A century ago, most families lived on farms. Boys, who started chores almost as soon as they could walk, worked the harvest right through their teen years and woke up one morning as men.
Their future was pretty clear-cut. They knew they needed to get a job, get a wife, have children to take care of them in old age and find some way to sustain themselves.
Then families made the mass exodus from farm to suburb. The plow was replaced by a station wagon. Dads drove to work. Moms stayed home and raised the kids and hosted Tupperware parties. High schools brought about a new development in growing up: the adolescent. Still, once women and men hit their 20s, they grew up, married and had children.
With the rise of the information age, the whole system broke open. Women, who were now getting more and more education, found themselves perfectly qualified for jobs in the creative industries. They turned into smart, sassy 20-somethings with disposable income, not particularly interested in marriage or children, at least not yet.
It turned out women were more suited to this mind-based, multi-tasking society, and they began doing mental and educational laps around men. Suddenly you had an entire generation of post-adolescent males who, finding themselves not really needed or wanted, shrugged at their buddies and said, “Let’s go watch 'Star Wars' again.”
All of this is described in a fascinating book published earlier this year by Kay Hymowitz titled, “Manning Up: How the Rise of Women Has Turned Men into Boys.” Hymowitz argues that this new development has led to the “man-child” who bums around with his friends and still thinks the "Star Wars" saga is the hottest ticket in town.
As the mother of four young boys, I read a book like this with just the teensiest bit of apprehension. It keeps me either hunting Trulia.com for hobby farms, where my boys can get a proper “man’s” upbringing, and hyperventilating behind the Lego box. Just short of putting a down payment on a milk cow, I remember that I have the antidote for this post-adolescent plague. It’s called the gospel.
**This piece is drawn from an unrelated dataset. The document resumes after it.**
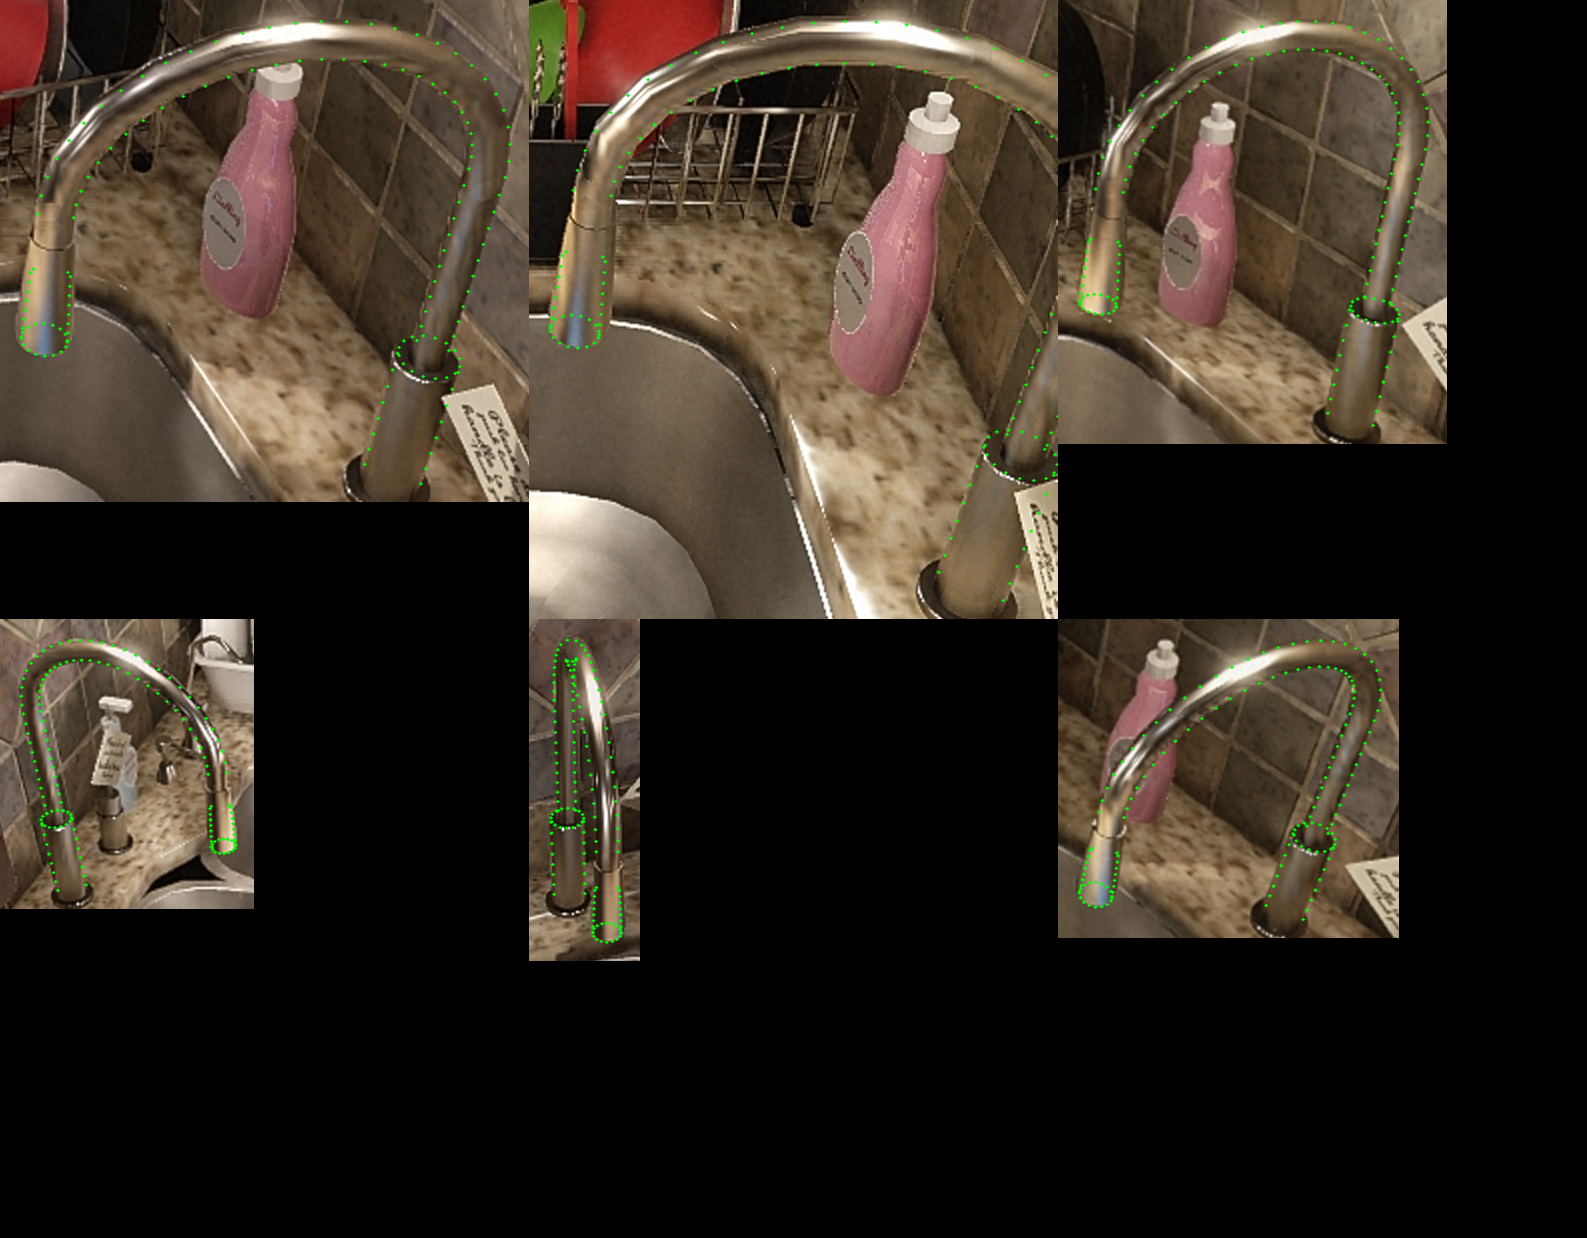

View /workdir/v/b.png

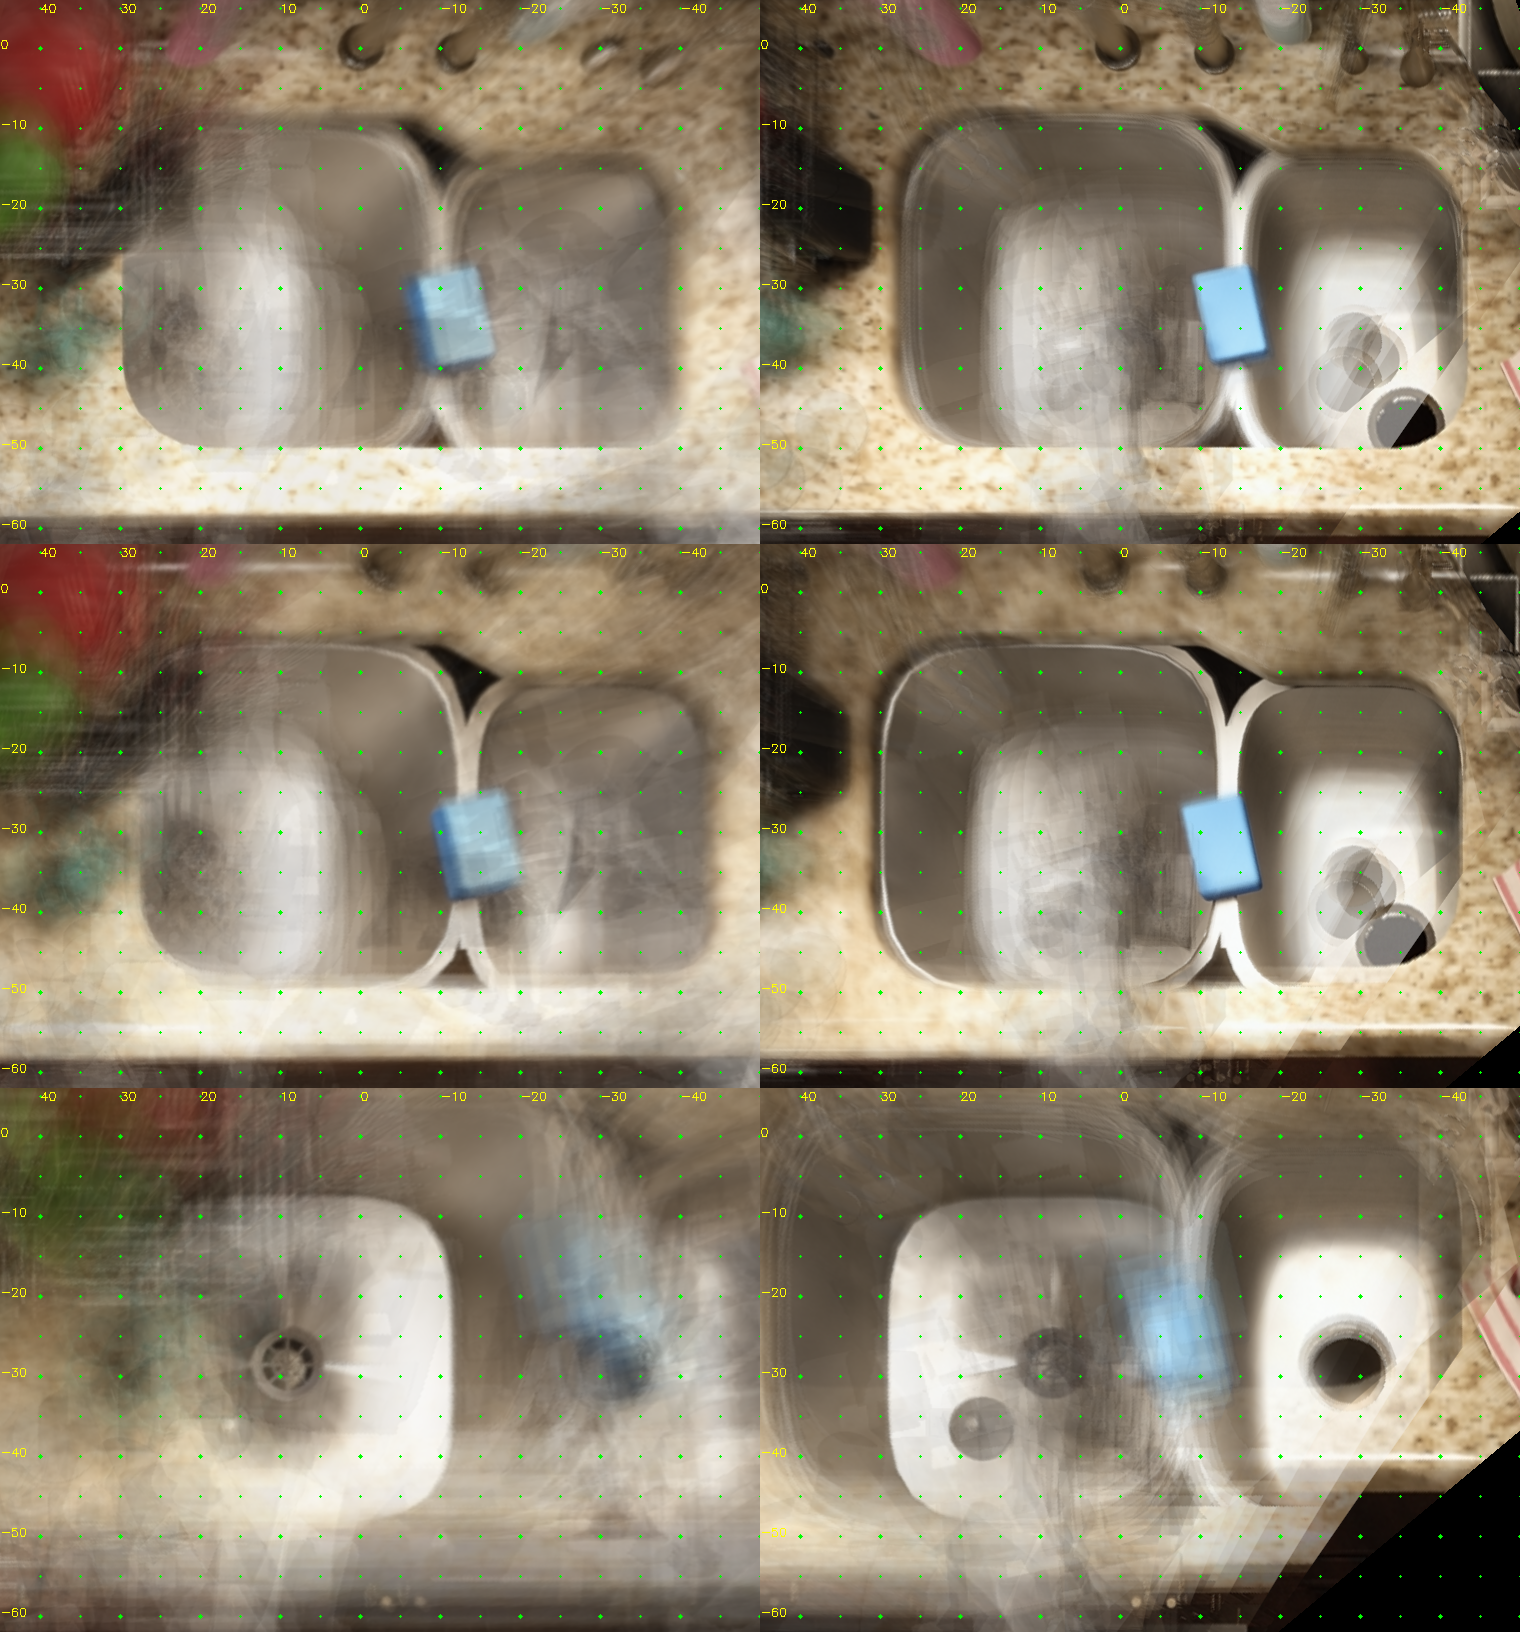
In fact, as I read Hymowitz’s book, my prevailing thought was, “The church solves all of these problems, if we’re tough enough to stand by what we’re told.”
For starters, the LDS Church gives our boys a lot of what is lacking in society — mainly, a purpose. As Horowitz says in her book (and an excerpted article in the Wall Street Journal), women are born with a biological purpose — to be mothers. That clock is ticking from the time they hit puberty. Men have no such clock, and in our modern-day society, no social benchmarks.
In the past, “boys had to pass a test. They needed to demonstrate courage, physical prowess or mastery of the necessary skills. The goal was to prove their competence as protectors and providers. Today, however, with women moving ahead in our advanced economy, husbands and fathers are now optional, and the qualities of character men once needed to play their roles — fortitude, stoicism, courage, fidelity — are obsolete, even a little embarrassing.”
The gospel is different. From a young age, boys look forward to the priesthood benchmarks of deacon, teacher, priest and elder. They drop dimes in their missionary fund with hopes they’ll be called on a Mormon mission at 19. These are the tests.
Second, they’re counseled to get married and start having children soon after their missions. This is a huge shift from the societal trend toward older marriages. Consider this statistic, as quoted by Hymowitz. “In 1970, just 16 percent of Americans ages 25 to 29 had never been married; today that's true of an astonishing 55 percent of the age group.”